Credentials and Environment Variables

Access to the Mantik platform is granted by passing username and password. The Python library will use these credentials go generate an access token (JWT).

For security reasons, we follow the policy of handling credentials via environment variables instead of hardcoding them into code or configs.

The usage of Mantik platform requires several environment variables to be set on the client side:

Attention

In order for the tracking to work properly, the compute resources must be able to access the tracking URI. In collaboration with the Jülich Supercomputing Center, their compute facilities (JUWELS, JURECA, JUSUF) allow access to the Mantik platform from compute nodes.

For convenience, we suggest you put these variables into an .env file and source it:

source .env

to set all required environment variables as described below.

Danger

To avoid committing your credentials to your git repository, add the .env file to your .gitignore.

It is also possible to add it to your global gitignore (~/.config/git/ignore) to ignore it system-wide.

Storing external HPC credentials safely

You can set your external credentials that are required for accessing the respective HPC site with the following environment variables:

  • MANTIK_UNICORE_USERNAME: Your common username for accessing the HPC site

  • MANTIK_UNICORE_PASSWORD: The respective password

  • MANTIK_FIRECREST_CLIENT_ID: The OIDC client ID of the OAuth client.

  • MANTIK_FIRECREST_CLIENT_SECRET: The respective client secret.

For further details on how to create an OIDC client with a secret, see Supported HPC Sites.

However, credentials can be stored as a Connection on Mantik. In this case, the above environment variables are not required.

Instead, the Connection UUID containing your credentials must be passed to the Python client, or to the CLI commands with the --connection-id flag.

Using the Connection is the preferred way to handle external credentials.

Optional Environment variables

When using the CLI to submit runs via command line or transfer files via Mantik’s Remote File Service, multiple project-related IDs are needed. To simplify this process and avoid specifying them as options each time you run a command, you can save these IDs as environment variables. These environment variables include:

  • MANTIK_PROJECT_ID

  • MANTIK_EXPERIMENT_REPOSITORY_ID

  • MANTIK_DATA_REPOSITORY_ID

  • MANTIK_CODE_REPOSITORY_ID

Example .env file

# .env

# Required environment variables for tracking to Mantik the MLflow server
export MANTIK_USERNAME=<user>
export MANTIK_PASSWORD='<password>'
export MLFLOW_TRACKING_URI=https://api.cloud.mantik.ai/tracking/
export MANTIK_API_URL=https://api.cloud.mantik.ai/

# Required environment variables for remote execution on HPC via UNICORE.
export MANTIK_COMPUTE_BUDGET_ACCOUNT=<compute project>

Important

  • The MLFLOW_TRACKING_URI and MANTIK_API_URL:

    • requires the https:// prefix,

    • has to be the base URL of the Mantik platform in the form https://<host>.<domain>, e.g. export MLFLOW_TRACKING_URI=https://api.cloud.mantik.ai/tracking. It’s important that the URI has to be the root path!

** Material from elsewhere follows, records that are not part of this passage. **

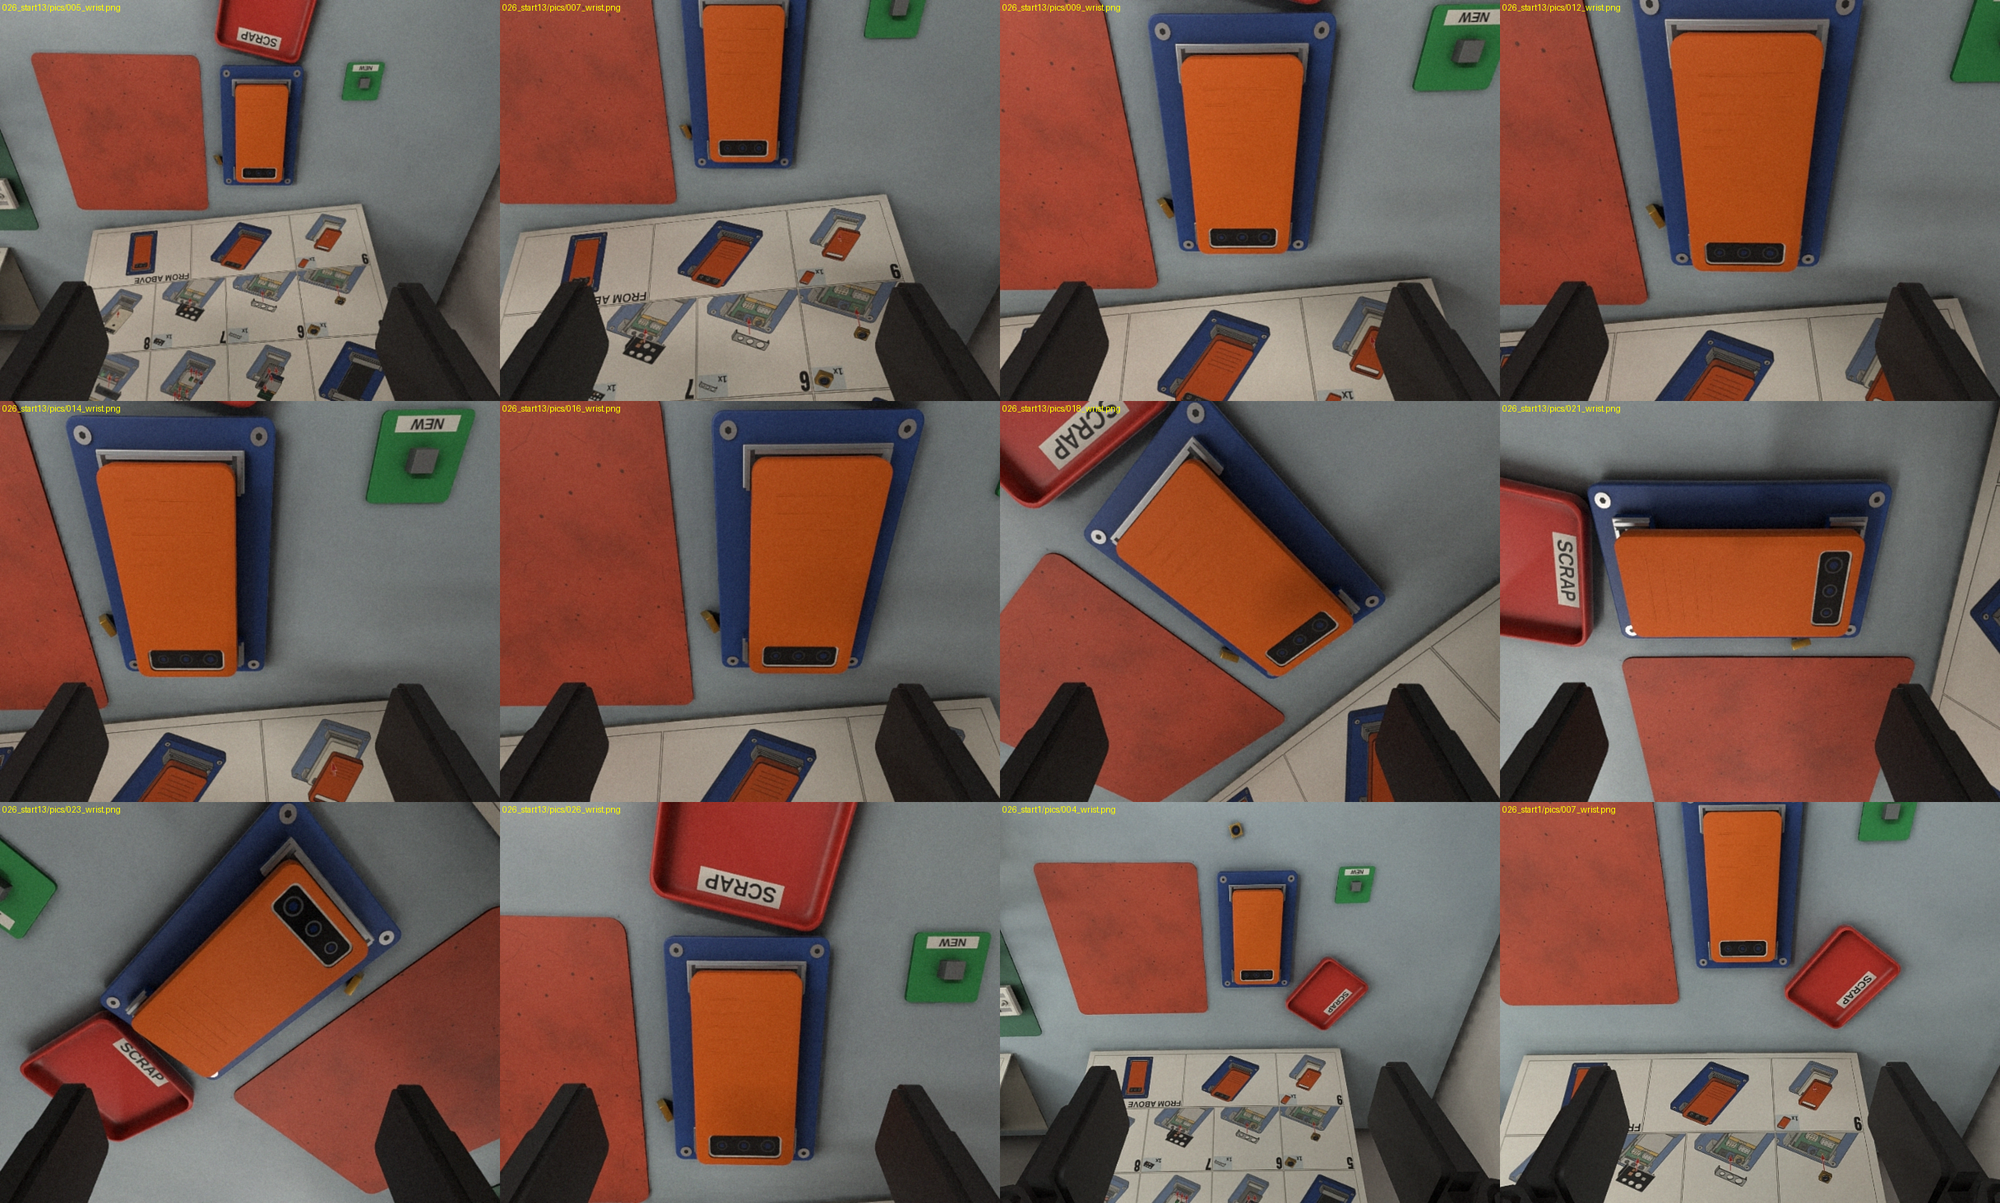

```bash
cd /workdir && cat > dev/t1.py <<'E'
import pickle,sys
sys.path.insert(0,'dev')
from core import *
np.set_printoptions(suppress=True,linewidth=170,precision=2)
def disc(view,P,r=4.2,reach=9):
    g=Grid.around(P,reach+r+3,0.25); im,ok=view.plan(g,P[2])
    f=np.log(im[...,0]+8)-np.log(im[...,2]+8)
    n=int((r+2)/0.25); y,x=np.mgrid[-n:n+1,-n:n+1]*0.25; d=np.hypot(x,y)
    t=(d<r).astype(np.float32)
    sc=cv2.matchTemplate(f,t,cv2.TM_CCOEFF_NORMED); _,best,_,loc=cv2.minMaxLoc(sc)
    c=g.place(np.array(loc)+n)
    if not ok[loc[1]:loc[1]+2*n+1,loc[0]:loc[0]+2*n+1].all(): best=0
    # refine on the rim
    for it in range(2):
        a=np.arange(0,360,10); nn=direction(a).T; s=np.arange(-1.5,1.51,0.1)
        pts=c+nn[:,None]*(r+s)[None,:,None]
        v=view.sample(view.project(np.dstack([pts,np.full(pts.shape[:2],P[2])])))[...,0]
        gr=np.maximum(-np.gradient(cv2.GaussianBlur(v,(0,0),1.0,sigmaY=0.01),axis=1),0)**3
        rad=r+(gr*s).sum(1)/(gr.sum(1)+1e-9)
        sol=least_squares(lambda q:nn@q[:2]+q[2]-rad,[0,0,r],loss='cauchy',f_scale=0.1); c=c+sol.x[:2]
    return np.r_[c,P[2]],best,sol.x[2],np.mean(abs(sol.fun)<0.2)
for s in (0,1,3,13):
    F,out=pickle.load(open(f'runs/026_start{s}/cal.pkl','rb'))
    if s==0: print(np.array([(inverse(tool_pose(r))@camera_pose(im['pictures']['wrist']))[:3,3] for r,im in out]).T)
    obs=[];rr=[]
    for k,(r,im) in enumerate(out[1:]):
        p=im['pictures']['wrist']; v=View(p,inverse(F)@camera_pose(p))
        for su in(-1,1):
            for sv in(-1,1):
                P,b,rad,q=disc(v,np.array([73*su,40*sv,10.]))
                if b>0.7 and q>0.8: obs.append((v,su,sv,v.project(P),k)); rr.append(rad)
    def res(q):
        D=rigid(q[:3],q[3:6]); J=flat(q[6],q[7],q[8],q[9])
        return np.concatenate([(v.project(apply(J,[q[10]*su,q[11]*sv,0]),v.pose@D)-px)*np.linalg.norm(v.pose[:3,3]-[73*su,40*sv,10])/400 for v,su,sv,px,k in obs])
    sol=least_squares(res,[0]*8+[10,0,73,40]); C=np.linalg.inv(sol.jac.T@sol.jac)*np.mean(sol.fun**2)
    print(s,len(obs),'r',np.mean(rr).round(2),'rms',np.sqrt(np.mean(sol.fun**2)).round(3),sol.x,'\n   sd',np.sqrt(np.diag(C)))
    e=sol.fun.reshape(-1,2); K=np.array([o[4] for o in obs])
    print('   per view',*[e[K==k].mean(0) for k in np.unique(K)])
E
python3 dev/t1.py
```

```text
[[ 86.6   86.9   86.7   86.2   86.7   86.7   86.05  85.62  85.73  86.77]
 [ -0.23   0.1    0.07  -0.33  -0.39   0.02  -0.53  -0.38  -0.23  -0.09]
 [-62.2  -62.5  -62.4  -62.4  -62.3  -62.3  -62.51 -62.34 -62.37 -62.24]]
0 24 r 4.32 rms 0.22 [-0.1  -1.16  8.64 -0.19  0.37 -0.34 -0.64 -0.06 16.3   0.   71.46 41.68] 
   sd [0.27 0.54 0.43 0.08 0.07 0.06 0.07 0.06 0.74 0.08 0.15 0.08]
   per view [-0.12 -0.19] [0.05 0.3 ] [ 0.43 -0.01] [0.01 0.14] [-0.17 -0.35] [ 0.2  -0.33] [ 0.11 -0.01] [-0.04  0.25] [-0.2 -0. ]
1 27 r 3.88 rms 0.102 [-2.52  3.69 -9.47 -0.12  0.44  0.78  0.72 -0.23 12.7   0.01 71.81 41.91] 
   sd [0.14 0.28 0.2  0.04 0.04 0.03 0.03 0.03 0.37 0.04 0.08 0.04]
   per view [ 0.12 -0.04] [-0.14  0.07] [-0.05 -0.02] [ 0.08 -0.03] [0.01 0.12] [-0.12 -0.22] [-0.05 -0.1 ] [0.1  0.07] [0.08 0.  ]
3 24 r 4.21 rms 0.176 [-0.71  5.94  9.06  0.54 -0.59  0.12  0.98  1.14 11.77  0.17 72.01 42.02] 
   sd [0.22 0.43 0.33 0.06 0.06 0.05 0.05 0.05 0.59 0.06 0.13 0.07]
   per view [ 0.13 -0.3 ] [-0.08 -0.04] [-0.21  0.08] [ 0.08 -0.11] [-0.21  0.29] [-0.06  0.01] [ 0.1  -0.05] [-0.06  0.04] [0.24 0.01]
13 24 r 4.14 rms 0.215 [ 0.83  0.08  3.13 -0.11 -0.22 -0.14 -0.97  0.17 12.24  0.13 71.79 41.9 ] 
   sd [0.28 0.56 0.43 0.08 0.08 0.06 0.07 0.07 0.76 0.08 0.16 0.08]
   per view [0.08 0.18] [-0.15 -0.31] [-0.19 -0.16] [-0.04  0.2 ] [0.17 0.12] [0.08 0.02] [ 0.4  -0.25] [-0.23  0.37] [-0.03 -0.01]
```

  • Set passwords into single quotes (’) to avoid it being interpreted as bash syntax.

Mantik Runtime Environment Variables

When submitting a run, the below environment variables are internally configured by Mantik and available in the run’s environment at runtime:

  • MANTIK_GIT_REF: Branch or commit of the Code Repository used for run submission

  • MANTIK_WORKING_DIRECTORY: Working directory of the run on the HPC site

  • MLFLOW_EXPERIMENT_ID: MLflow Experiment ID of the experiment the run was created for (not equal to the Mantik Experiment ID)

  • MLFLOW_RUN_ID: MLflow run ID of the run created by Mantik (not necessarily equal to the Mantik Run ID)

  • MLFLOW_RUN_NAME: Name of the MLflow run created by Mantik

  • MLFLOW_TRACKING_TOKEN: JWT used for authenticating at the Mantik and MLflow API

  • MLFLOW_TRACKING_URI: MLflow API URL of Mantik

Attention

The MLFLOW_TRACKING_USERNAME and MLFLOW_TRACKING_PASSWORD environment variables are automatically preferred over MLFLOW_TRACKING_TOKEN by the MLflow client when sending requests to the MLflow API. Thus, if those environment variables are set, requests to Mantik’s MLFlow API will fail since it expects the JWT set as MLFLOW_TRACKING_TOKEN.